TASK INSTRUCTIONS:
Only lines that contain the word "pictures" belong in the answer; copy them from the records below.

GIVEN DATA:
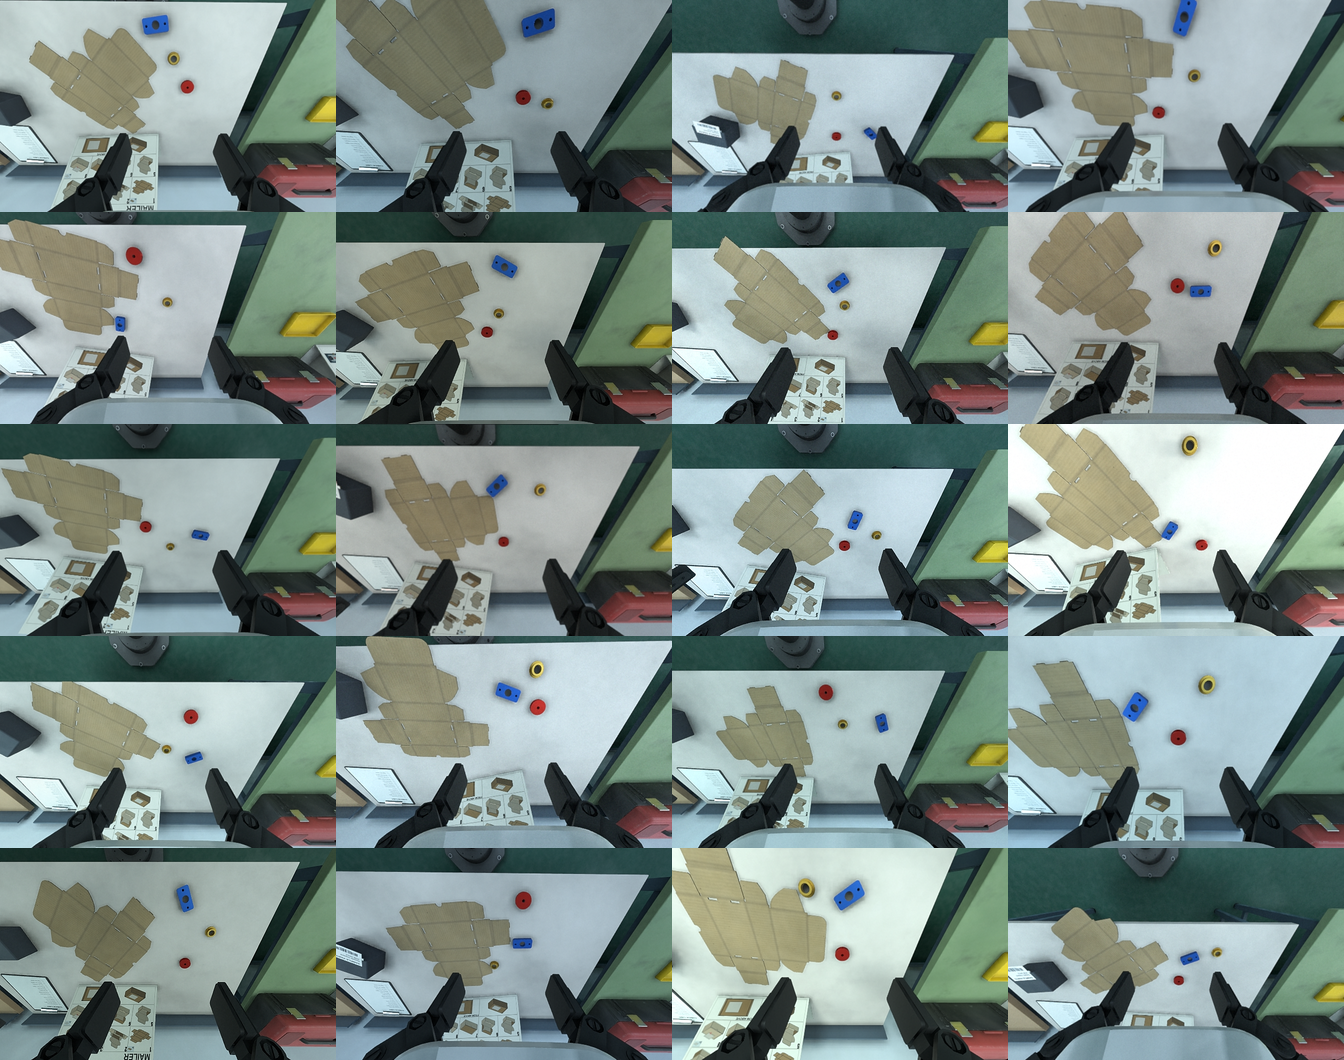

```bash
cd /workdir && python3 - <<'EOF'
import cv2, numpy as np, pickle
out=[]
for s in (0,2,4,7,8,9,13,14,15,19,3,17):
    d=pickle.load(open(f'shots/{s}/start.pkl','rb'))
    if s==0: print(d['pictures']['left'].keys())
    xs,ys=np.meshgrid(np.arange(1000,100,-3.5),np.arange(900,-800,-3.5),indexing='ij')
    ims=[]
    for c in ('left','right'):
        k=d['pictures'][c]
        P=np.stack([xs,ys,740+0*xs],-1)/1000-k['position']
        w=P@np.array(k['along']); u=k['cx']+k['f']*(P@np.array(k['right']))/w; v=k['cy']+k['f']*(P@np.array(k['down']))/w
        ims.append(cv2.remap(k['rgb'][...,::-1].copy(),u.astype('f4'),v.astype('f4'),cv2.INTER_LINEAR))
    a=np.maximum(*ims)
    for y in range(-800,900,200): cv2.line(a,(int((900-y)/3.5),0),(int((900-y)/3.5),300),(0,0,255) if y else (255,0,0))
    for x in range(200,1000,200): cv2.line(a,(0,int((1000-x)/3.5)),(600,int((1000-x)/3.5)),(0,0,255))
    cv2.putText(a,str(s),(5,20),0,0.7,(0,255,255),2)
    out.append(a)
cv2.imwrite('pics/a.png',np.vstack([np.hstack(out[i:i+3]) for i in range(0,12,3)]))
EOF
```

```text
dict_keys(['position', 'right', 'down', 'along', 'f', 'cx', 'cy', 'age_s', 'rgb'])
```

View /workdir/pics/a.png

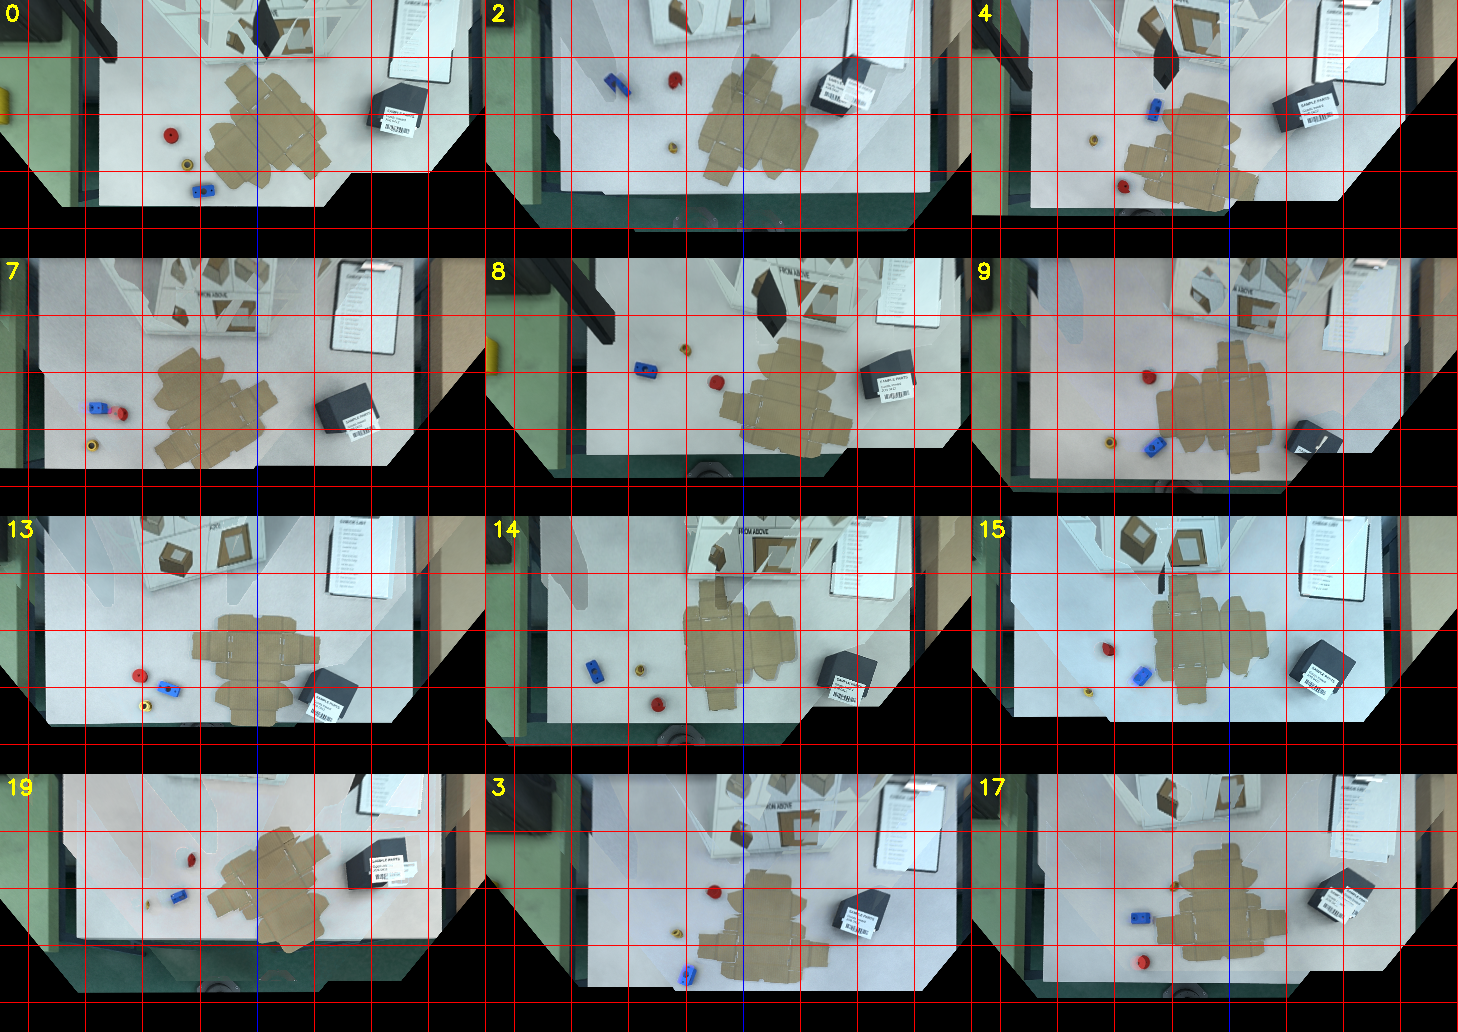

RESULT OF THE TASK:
    if s==0: print(d['pictures']['left'].keys())
        k=d['pictures'][c]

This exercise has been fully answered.